The $13 billion that Elon Musk borrowed to buy Twitter has turned into the worst merger-finance deal for banks since the 2008-09 financial crisis.
The seven banks involved in the deal, including Morgan Stanley and Bank of America, lent the money to the billionaire’s holding company to take the social-media platform, now named X, private in October 2022. Banks that provide loans for takeovers generally sell the debt quickly to other investors to get it off their balance sheets, making money on fees.
The banks haven’t been able to offload the debt without incurring major losses—largely because of X’s weak financial performance—leaving the loans stuck on their balance sheets, or “hung” in industry jargon. The resulting write-downs have hobbled the banks’ loan books and, in one case, was a factor that crimped compensation for a bank’s merger department, according to people involved with the deal.

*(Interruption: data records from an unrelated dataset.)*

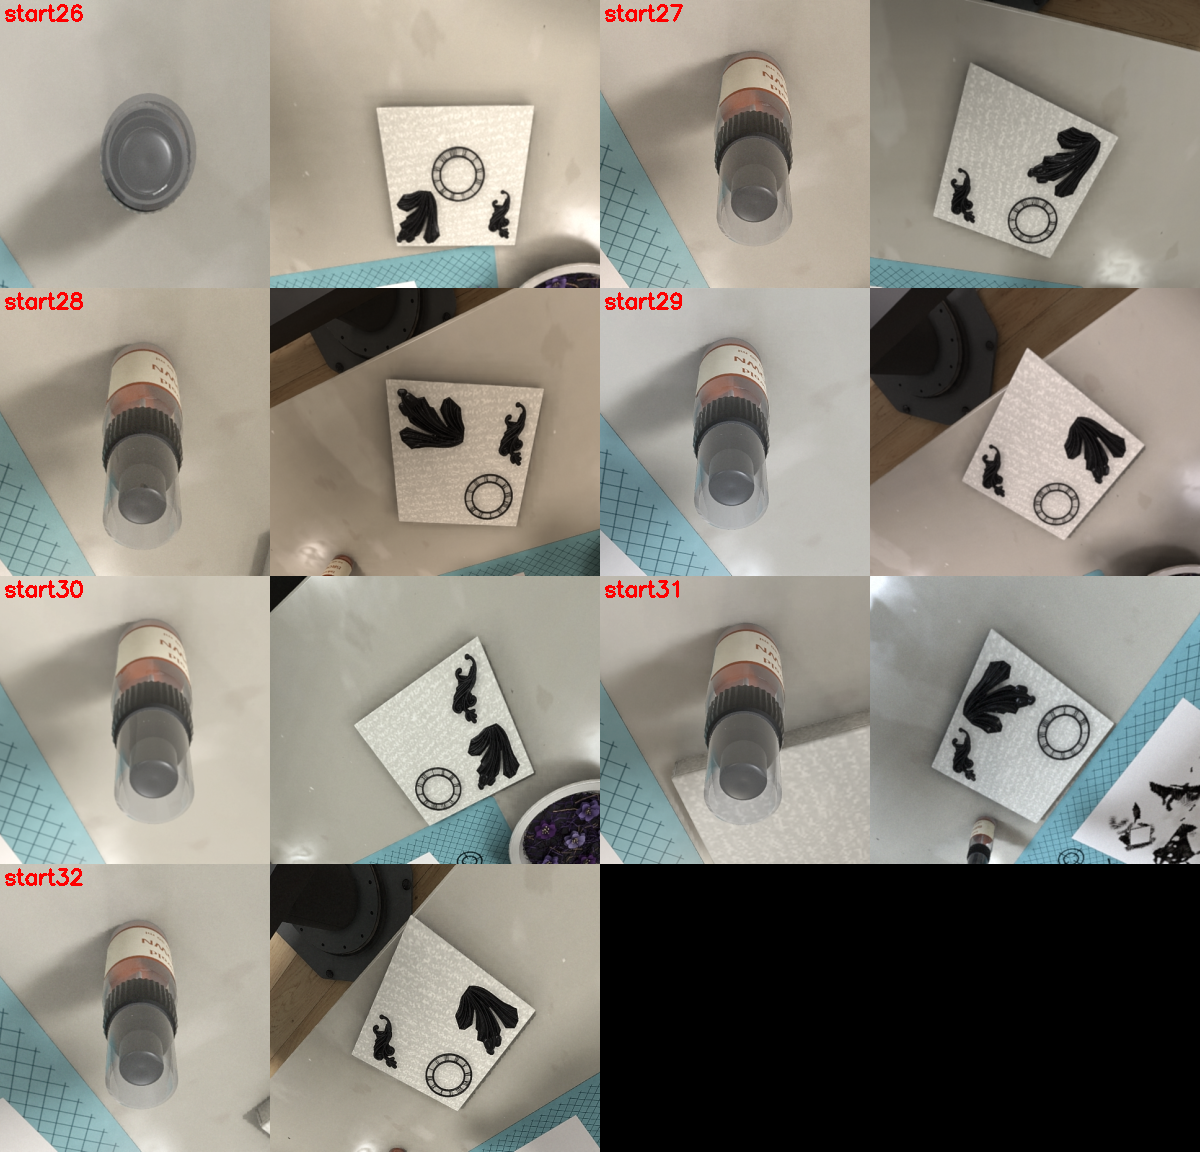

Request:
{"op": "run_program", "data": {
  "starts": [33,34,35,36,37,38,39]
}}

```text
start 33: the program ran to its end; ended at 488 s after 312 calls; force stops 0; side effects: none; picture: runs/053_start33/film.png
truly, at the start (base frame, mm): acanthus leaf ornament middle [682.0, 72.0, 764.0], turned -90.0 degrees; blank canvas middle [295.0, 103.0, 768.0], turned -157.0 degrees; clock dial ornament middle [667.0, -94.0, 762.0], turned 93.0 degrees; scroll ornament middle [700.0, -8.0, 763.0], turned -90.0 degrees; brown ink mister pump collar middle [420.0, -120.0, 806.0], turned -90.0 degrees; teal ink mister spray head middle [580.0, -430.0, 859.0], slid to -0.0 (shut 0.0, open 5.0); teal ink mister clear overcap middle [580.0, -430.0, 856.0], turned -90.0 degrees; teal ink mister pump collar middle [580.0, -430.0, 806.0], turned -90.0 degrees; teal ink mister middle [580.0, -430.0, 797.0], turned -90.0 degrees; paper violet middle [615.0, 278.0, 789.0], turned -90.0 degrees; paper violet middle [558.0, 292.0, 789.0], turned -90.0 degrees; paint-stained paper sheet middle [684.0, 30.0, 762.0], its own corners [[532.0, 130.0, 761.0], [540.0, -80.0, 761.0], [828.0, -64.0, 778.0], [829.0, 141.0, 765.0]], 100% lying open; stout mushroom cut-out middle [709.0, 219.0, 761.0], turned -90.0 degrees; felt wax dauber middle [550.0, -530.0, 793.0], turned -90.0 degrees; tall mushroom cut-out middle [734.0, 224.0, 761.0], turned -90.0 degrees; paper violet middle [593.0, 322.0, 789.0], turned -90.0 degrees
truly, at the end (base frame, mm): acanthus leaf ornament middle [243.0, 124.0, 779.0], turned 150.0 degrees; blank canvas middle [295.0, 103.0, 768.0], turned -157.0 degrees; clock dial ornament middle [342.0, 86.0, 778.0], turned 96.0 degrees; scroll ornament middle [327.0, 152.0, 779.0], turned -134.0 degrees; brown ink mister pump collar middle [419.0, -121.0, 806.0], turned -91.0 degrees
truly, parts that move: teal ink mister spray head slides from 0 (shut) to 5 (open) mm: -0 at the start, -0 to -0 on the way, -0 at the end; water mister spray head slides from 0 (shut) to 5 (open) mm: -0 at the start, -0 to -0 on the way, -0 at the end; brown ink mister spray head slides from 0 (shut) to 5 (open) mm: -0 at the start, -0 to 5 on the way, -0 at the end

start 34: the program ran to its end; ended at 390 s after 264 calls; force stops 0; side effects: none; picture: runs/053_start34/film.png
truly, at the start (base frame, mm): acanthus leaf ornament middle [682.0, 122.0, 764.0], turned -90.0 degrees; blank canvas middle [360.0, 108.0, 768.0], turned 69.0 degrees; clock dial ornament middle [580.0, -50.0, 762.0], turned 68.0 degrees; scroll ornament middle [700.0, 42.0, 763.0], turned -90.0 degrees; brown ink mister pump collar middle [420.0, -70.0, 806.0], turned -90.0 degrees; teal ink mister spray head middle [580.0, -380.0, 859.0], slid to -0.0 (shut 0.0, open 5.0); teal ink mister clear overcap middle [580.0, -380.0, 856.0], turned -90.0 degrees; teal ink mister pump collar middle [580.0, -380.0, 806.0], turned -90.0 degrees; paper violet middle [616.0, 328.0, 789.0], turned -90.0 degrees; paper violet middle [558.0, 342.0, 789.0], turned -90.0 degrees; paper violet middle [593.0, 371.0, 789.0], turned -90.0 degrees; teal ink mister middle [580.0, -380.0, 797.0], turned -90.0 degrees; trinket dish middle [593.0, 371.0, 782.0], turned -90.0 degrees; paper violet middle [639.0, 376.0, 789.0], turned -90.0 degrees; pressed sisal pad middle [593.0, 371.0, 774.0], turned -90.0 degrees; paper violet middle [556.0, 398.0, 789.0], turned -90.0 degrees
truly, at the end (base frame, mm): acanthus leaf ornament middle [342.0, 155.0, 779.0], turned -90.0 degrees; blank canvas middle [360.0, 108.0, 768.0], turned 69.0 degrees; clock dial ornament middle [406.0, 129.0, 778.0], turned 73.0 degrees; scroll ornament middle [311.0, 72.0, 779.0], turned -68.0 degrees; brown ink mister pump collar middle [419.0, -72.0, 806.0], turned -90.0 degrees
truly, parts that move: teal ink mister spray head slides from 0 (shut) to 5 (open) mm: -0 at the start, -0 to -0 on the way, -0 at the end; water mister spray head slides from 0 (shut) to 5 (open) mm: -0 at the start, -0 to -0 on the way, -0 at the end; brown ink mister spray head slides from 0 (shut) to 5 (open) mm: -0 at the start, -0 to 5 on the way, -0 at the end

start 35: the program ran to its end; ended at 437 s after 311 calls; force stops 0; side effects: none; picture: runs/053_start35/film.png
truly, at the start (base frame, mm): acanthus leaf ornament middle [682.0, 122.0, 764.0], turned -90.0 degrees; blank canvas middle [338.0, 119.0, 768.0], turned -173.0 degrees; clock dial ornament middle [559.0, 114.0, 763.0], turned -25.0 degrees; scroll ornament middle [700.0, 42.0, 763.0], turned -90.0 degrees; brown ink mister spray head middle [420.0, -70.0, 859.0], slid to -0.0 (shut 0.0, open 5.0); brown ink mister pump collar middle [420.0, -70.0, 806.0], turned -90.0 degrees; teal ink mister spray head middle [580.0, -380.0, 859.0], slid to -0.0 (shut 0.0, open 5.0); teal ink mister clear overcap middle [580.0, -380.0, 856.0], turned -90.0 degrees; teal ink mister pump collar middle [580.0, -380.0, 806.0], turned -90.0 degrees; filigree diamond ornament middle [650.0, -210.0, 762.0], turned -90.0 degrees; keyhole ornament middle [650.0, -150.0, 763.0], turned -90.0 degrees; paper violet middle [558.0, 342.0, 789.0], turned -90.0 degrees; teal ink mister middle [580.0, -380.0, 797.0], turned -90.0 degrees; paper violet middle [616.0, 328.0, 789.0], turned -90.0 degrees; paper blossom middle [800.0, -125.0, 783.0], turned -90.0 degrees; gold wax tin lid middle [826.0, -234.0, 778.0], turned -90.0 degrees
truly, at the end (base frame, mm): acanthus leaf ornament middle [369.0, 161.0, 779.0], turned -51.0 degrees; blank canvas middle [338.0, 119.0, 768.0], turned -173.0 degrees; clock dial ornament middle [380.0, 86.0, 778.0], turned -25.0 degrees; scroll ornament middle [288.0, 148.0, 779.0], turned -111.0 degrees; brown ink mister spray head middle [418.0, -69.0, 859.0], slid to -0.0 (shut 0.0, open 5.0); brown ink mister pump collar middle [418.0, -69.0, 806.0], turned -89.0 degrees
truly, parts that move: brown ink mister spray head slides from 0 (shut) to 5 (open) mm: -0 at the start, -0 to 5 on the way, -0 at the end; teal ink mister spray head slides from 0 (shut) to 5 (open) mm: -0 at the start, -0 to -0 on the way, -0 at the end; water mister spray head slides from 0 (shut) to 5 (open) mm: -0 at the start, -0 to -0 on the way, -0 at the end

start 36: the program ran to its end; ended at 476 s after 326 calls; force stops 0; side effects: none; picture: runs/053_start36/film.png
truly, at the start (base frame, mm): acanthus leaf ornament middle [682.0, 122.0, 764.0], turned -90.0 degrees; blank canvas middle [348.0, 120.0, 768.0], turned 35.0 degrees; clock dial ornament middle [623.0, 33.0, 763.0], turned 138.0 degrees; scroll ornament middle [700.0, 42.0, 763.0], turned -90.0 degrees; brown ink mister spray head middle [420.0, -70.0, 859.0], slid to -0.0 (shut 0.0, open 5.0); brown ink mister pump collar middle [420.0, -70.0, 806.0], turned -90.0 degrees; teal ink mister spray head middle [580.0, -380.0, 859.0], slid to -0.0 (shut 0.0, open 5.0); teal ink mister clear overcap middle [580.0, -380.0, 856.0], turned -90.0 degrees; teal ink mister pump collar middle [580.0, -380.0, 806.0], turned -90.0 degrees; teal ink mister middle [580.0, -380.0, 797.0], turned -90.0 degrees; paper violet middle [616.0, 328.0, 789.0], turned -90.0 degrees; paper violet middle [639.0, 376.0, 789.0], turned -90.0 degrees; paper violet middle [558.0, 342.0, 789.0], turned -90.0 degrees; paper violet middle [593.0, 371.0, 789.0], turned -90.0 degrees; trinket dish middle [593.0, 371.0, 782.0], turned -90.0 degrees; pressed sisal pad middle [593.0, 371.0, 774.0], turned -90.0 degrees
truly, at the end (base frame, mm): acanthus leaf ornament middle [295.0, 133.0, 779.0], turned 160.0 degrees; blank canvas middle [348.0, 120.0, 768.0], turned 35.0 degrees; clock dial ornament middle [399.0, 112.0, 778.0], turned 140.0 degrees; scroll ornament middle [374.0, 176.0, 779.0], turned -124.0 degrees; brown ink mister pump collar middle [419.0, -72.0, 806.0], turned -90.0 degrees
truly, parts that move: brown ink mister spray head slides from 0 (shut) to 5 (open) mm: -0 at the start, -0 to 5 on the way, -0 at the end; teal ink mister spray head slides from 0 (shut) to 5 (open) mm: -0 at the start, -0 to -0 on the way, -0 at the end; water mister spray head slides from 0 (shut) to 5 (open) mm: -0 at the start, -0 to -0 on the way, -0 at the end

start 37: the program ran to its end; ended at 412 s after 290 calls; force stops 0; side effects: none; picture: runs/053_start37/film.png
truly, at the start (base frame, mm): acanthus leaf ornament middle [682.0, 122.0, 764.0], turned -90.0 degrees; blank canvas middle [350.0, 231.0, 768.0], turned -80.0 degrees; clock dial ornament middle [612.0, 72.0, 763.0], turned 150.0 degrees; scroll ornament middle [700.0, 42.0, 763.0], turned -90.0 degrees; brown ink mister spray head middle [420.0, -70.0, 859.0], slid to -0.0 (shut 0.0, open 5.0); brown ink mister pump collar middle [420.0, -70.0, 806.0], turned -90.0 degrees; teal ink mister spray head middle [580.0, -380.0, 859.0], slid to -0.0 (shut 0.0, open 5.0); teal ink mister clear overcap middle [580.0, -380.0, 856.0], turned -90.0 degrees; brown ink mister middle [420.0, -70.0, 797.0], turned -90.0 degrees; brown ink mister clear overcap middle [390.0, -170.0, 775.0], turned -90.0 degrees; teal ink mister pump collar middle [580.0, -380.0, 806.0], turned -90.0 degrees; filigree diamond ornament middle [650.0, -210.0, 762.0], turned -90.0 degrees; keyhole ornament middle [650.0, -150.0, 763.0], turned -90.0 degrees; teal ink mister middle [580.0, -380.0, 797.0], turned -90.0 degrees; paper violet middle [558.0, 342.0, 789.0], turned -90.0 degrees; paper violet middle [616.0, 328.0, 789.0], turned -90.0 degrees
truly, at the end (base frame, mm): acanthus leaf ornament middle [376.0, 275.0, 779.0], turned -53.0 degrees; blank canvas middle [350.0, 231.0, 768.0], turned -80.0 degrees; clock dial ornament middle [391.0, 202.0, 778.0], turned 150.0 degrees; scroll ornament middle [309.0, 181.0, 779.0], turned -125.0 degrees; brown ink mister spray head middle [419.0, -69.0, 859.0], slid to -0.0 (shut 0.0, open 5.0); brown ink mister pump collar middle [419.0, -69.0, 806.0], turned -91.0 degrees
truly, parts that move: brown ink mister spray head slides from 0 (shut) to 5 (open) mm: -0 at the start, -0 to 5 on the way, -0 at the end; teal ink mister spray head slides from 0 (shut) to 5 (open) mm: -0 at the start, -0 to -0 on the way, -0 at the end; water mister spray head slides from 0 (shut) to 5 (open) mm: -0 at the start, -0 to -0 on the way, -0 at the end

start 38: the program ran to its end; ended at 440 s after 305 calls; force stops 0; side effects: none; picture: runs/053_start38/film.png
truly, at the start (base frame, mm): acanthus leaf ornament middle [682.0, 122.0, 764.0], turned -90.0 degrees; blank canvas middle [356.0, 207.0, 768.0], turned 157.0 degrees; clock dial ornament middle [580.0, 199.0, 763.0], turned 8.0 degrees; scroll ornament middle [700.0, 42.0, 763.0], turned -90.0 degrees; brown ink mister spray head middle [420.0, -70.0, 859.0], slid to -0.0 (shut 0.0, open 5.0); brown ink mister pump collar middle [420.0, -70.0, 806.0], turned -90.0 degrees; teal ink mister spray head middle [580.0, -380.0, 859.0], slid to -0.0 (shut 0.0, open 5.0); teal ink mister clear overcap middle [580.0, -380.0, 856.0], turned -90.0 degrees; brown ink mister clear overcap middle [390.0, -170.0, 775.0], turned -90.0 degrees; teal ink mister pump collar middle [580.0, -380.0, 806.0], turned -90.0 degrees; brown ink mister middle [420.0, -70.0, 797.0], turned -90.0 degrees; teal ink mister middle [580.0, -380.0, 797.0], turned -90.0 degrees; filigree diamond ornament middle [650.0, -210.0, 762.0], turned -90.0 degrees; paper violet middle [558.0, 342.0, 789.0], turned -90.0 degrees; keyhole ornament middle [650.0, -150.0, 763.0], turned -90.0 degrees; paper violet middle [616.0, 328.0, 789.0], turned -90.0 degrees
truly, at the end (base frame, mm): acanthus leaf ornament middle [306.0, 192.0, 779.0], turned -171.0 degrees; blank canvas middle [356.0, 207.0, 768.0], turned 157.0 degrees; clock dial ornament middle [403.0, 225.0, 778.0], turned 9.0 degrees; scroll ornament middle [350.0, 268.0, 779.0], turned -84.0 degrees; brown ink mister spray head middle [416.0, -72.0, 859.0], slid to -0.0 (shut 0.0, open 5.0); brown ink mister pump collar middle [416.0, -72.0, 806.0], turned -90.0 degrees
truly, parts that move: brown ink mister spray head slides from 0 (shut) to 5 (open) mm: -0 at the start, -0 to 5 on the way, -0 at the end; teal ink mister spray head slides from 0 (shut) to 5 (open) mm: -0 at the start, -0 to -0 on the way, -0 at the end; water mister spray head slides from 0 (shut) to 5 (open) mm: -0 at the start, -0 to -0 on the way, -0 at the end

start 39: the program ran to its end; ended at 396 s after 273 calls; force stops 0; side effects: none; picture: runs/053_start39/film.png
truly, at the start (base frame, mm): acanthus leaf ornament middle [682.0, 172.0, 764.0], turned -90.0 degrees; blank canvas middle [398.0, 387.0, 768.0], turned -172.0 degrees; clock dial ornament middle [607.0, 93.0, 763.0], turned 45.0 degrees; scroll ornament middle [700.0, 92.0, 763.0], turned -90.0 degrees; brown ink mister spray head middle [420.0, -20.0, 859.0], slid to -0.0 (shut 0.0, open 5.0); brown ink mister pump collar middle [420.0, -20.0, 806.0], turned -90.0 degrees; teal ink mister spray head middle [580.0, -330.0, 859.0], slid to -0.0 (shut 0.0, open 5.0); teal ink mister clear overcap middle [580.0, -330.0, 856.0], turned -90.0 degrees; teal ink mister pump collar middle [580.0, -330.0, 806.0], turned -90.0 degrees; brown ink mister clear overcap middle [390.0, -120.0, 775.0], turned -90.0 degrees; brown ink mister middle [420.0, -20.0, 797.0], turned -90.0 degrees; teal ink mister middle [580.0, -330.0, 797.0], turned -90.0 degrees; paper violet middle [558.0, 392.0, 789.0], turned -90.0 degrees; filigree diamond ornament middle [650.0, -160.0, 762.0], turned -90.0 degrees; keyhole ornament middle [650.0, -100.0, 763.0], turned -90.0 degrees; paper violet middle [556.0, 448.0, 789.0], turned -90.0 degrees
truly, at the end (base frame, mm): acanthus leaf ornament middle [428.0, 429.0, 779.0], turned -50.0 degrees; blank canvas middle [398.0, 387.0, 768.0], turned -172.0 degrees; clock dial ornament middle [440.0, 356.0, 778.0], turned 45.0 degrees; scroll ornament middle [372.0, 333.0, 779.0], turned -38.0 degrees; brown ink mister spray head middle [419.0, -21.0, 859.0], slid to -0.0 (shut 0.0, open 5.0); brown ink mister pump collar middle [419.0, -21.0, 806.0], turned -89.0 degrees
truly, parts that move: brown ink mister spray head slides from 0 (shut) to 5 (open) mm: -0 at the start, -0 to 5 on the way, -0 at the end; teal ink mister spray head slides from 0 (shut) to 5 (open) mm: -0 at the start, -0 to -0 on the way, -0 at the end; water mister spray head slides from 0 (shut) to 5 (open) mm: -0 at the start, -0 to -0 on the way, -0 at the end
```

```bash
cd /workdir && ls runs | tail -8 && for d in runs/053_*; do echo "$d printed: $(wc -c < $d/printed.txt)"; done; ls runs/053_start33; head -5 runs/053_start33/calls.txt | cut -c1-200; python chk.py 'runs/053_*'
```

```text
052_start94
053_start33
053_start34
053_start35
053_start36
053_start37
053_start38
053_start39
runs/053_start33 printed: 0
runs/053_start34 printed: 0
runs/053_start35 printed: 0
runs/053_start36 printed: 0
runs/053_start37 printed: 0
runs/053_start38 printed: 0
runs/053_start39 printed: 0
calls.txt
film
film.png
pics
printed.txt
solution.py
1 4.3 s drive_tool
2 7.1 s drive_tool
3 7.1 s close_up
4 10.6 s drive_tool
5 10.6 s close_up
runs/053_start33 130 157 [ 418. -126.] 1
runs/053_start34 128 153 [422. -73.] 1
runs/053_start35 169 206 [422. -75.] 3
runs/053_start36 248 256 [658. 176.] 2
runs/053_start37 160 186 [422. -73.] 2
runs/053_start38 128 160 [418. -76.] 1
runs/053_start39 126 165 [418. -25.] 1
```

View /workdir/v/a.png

The value of the loans to Musk quickly soured after the $44 billion acquisition was completed. But new analysis shows how their persistent underperformance has put the deal in historic territory.
I’m slightly sympathetic. I too was in debt to the Bank of America, but then I paid off my mortgage last month. If I’d been able to take out a $13 billion loan I wouldn’t be paying it off, either.
I wouldn’t be able to take out that loan anyway, because I lack “allure”.
The banks that agreed to underwrite a deal that even Musk said was overvalued did so largely because the allure of banking the world’s richest person was too attractive to pass up, according to people involved in the deal.
You’d think banks would be hard-headed and practical about this sort of thing, but no, they fell for “allure”.